The developer of a hotel and residential complex near the Richmond Olympic Oval is asking for an eight-week extension on final approval of the project in order to avoid having to create more affordable rental suites.
City council upped its requirement for affordable housing units from 10 per cent to 15 per cent in city centre developments about 18 months ago.
The Landa development, on Elmbridge Way, was grandfathered into the lower amount due to the timing of its application.
This was contingent on having projects ready for final approval within a year.
However, because city council asked Landa to do some extra work on traffic management, it was given an extension of about five months more - to April 15 - for final adoption.
Now Landa is asking for another extension of eight weeks on its final approval by city council.
If city council doesn’t grant the extension, not only would Landa have to increase the affordable units (low-end market rentals – LEMR units), but they would also have to make 15 per cent of their units market rentals.
These changes would have “devastating financial implications” for the development, explained Landa Global Properties in a letter to city council, given higher construction costs and higher interest rates.
“15% LEMR and 15% market rental was not a consideration when the site was purchased in 2019 and implementing this into the project at this stage would render the project unviable,” the letter continues.
Landa explains that it has been working “tirelessly” with the city but some legal paperwork is still outstanding, which means they cannot meet the April 15 deadline.
While city staff didn’t recommend approving the eight-week extension, given it went against policy, the planning committee decided to allow it in order not to stall the project further.
This decision will need final approval at a city council meeting.
The development proposal is for 356 residential units and a 189-room hotel.

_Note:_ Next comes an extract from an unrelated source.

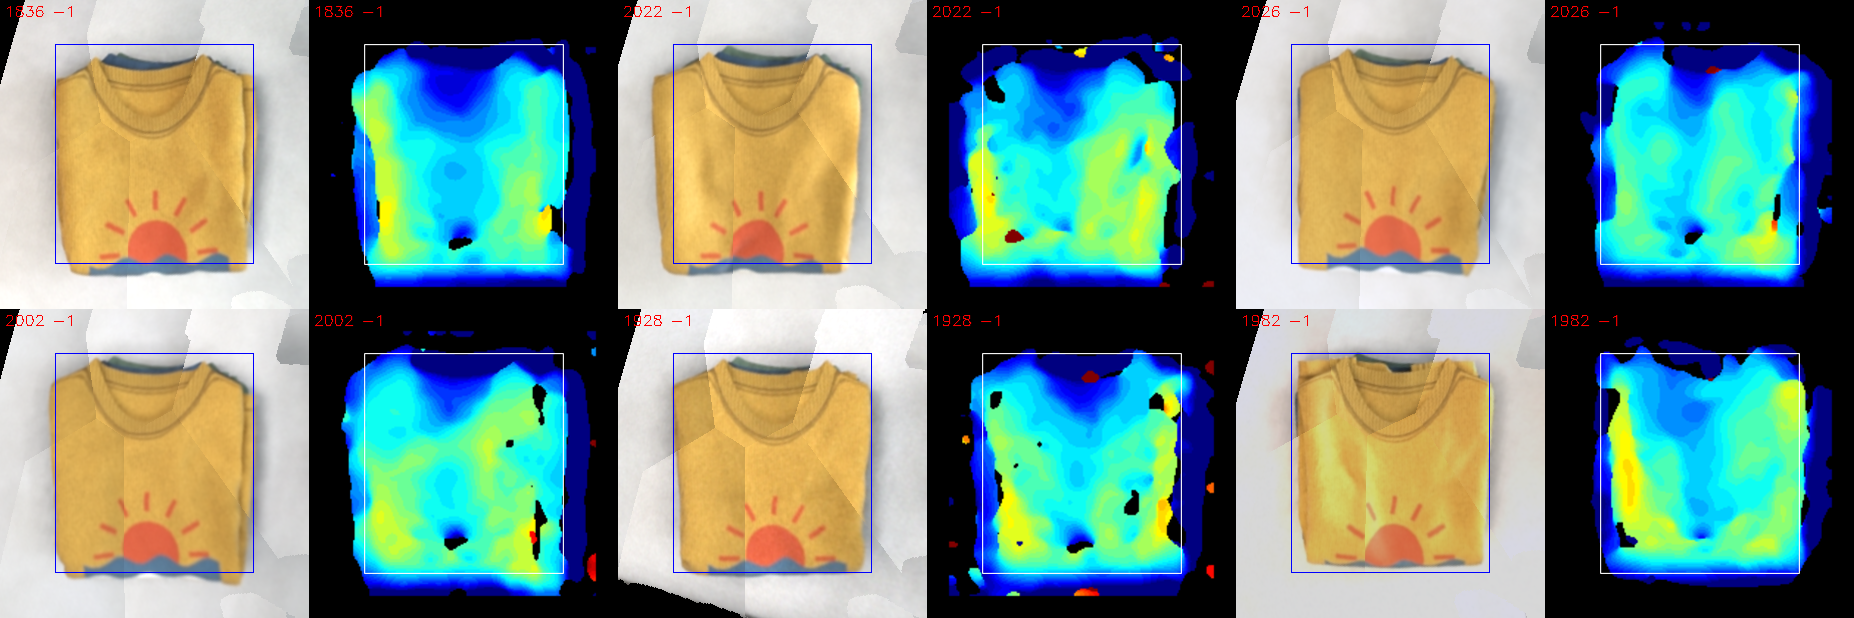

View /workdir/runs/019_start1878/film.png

City staff estimated, if Landa had to redesign the project with more affordable and rental units, it could add another 18 months to the project in a “best-case scenario.”
If the extension wasn’t allowed, the number of low-end market rentals would have to increase from 30 to 45 and the developer would also have to build 45 market rental units.
Wayne Craig, the city’s director of development, said the eight-week extension should be “sufficient and realistic” to get the project off the ground.
The development community is under “tremendous stress,” Craig added, with construction costs up five to six per cent and high interest rates also up.
“There are a number of factors impacting project viability at this time,” he told the planning committee.
An agreement on the affordable housing units for the project was approved by city council last week.